Handicapping The Credit Crunch: Outsourcers Yeah, Startups Nay

An inability to finance tech gear could see more businesses turning to outsourcing, while startups may have a tough time getting off the ground.
The nation's credit squeeze could prove to be a boon for outsourcers, but it might also have a chilling effect on tech startups, according to analysts.

Most big IT vendors, and their financing partners, are still willing to extend terms to commercial buyers. But they are scrutinizing customers more carefully than ever, and those without solid credit or a long track record may find themselves out of luck, or servers.

"Companies that are on the edge of the lending criteria may have difficulty," Yankee Group senior VP Ashvin Vellody said in an interview Friday.

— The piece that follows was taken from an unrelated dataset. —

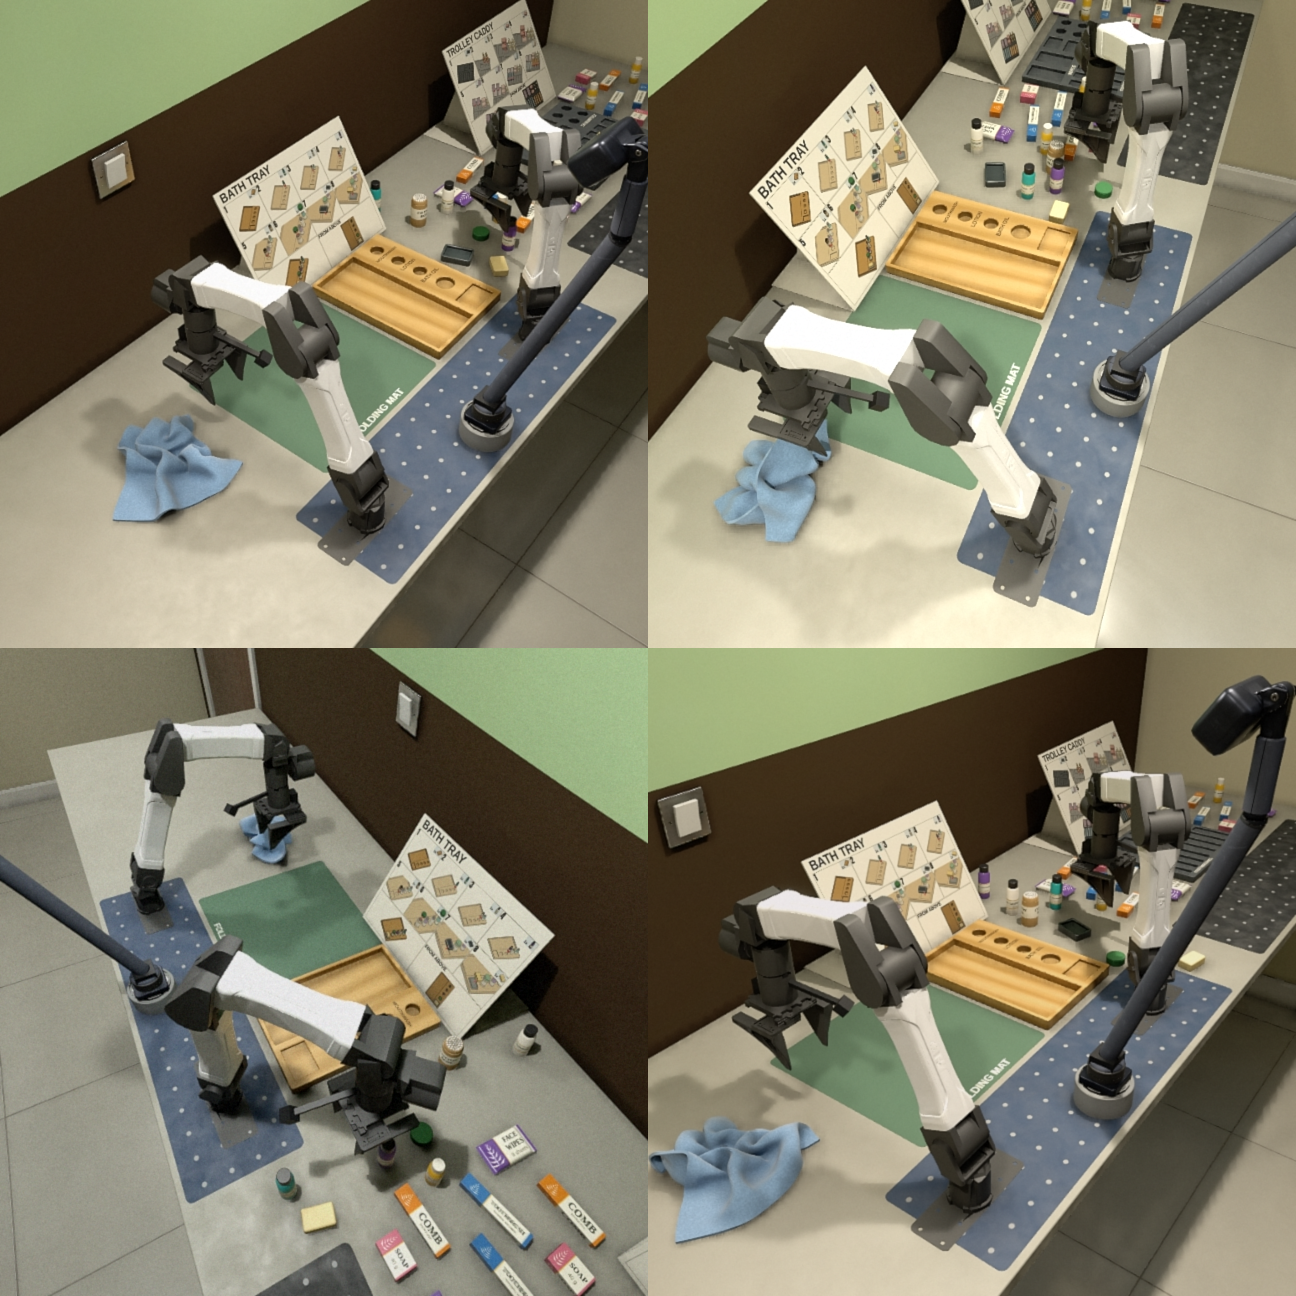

As a result, an increasing number of companies may outsource their computing requirements. Under such an arrangement, third parties, such as EDS, Computer Sciences Corp., or India's Wipro, handle the bulk of their customers' tech needs. Businesses that go that route therefore do not need to buy as many expensive servers and storage devices. They can also cut down on networking gear.

"Outsourcing could benefit in the current environment," said Vellody.

CSC said sales increased to a record $4.44 billion in its most recent quarter, up 16% over the previous year. EDS, which is now owned by Hewlett-Packard, in July reported a 16% earnings increase. For the quarter ended June 30, Wipro -- which specializes in low-cost offshore outsourcing -- said revenue climbed a whopping 43% to $1.39 billion.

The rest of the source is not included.